How should a parent deal with a coach that won't play her daughter? I only ask this because my daughter has been playing volleyball since she was in the 7th grade and she is now in the 10th grade and for 3 years she was coached by coaches that knew the game and she usually always started and pretty much played the entire time but now she has a coach that doesn't know anything about volleyball (she is actually a basketball coach) and she is not playing at all. Now my daughter is not pro at the game but she is good. I just don't understand at all why she is not playing, the coach says that she's not doing anything wrong but she really can't tell me why she is not playing. Coach has her at middle and I asked her why not try her in another position like outside and she just tells me I DON'T NEED HER ON OUTSIDE. But the players she has on outside aren't doing very well (no game has been won) oh except a game that my daughter actually got to play in. Now I'm not saying just because my daughter played they won but the coach actually did some subbing out (allowing the ones that have been playing the entire time) rest.

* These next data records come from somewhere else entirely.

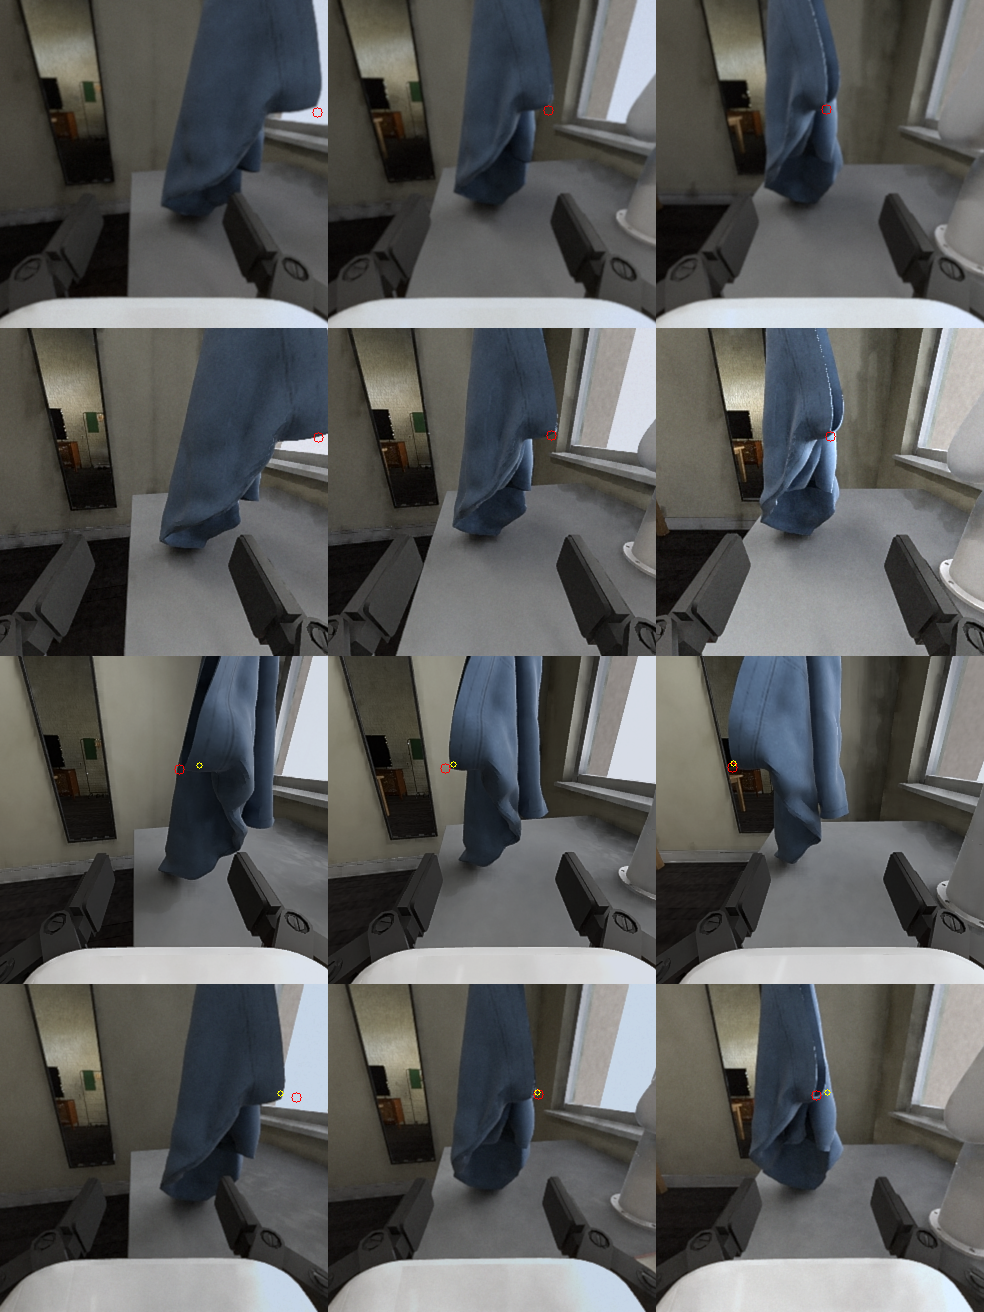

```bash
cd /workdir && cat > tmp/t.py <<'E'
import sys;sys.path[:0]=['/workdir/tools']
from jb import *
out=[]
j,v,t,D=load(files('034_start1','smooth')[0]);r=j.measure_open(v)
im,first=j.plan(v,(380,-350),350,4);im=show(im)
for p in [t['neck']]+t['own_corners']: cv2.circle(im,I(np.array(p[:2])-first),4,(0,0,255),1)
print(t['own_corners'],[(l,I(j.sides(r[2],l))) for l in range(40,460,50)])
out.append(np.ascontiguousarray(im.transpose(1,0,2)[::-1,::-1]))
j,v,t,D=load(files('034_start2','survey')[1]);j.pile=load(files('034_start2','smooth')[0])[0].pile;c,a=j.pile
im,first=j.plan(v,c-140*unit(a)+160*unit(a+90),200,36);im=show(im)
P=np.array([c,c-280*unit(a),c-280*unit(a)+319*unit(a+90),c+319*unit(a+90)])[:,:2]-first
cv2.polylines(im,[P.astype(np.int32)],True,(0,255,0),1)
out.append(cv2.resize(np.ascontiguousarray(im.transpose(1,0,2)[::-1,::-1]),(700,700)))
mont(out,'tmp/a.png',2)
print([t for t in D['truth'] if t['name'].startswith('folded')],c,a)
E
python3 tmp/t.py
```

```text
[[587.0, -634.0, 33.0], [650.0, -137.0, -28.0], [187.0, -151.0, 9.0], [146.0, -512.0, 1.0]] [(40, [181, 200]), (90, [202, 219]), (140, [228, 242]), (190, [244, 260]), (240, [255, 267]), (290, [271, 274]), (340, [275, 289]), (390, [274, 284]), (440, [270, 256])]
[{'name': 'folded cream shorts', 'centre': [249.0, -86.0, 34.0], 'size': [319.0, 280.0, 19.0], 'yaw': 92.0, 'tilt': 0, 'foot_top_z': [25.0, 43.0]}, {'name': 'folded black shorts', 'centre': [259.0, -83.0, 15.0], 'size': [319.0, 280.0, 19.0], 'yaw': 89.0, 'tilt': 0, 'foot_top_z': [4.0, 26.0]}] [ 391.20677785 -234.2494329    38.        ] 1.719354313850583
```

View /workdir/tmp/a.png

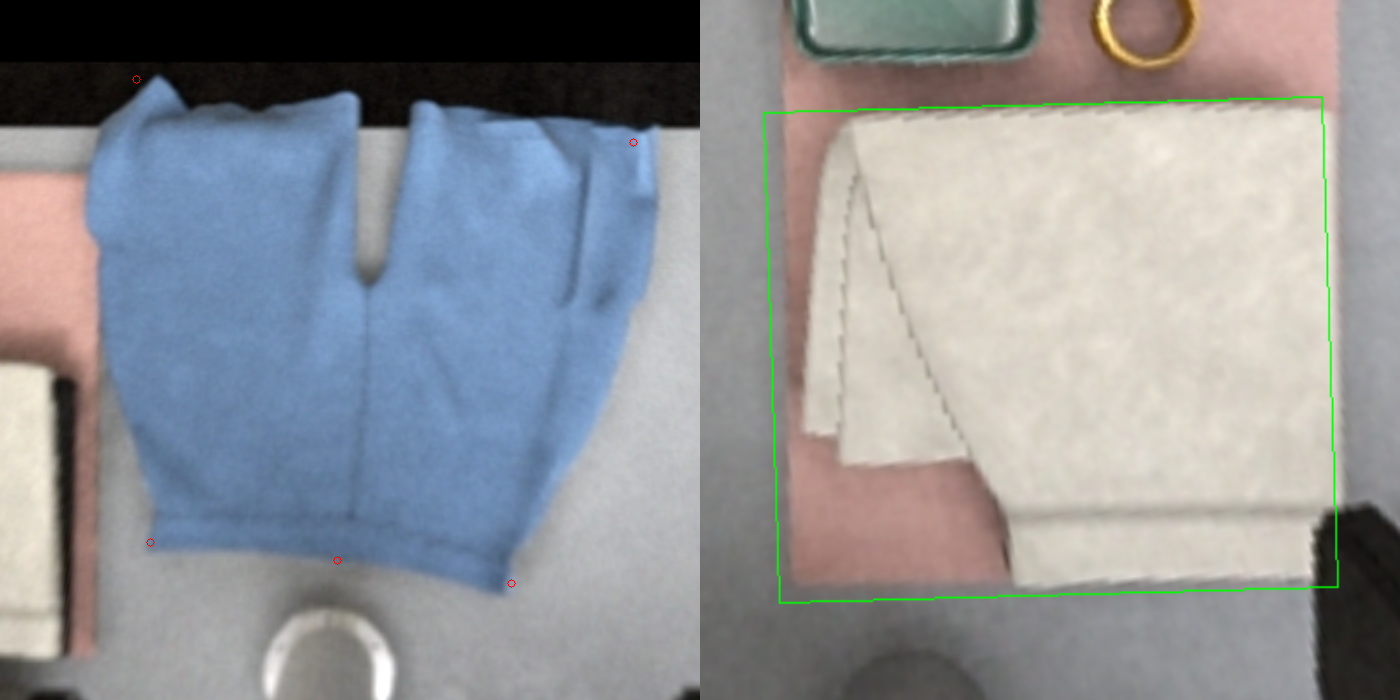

I am very frustrated as a parent trying to deal with this because I have approached the coach (probably not the right thing to do) but I have also talked with the principle of the school and of course they took her side saying that when the coaches knowledge of the game grows then she will be better. Well what does my daughter do in the mean time, she is a sophomore and only has 3 years left of school. This is the only sport my daughter likes and I feel like they are taking that away from her and me as well because I love to watch her play. Actually both of my girls play/played.
WHY DO WE TRY TO PUT INTO OUR KIDS TO BE A PART OF A TEAM WHEN PLAYING SPORTS BUT WE DON'T LET THEM BE PART OF THE TEAM? Can you answer that?
Sorry to hear of your frustrations with your daughter's high school volleyball situation - If it is any conciliation, I receive many emails each fall with regards to this subject.
This situation is the fault of the Athletic Director, not so much the coach. The AD put a coach with no volleyball experience into the head coach position; the coach is probably doing the best they can given their lack of knowledge or experience (as good of a VB coach as I may be, I would be out of my depth of an AD had me become a lacross coach). Coaching rally score volleyball is a challenge because the coaching work must be done in practice and determining the lineup changes after evaluating performance, along with trying out new rotations/player positions in practice.
A few things to consider:
1) Your daughter is just a sophomore and there is still time for this situation to improve; the coach gains experience, goes to coaching clinics, etc. At least your daughter is not a senior, being faced with this challenge.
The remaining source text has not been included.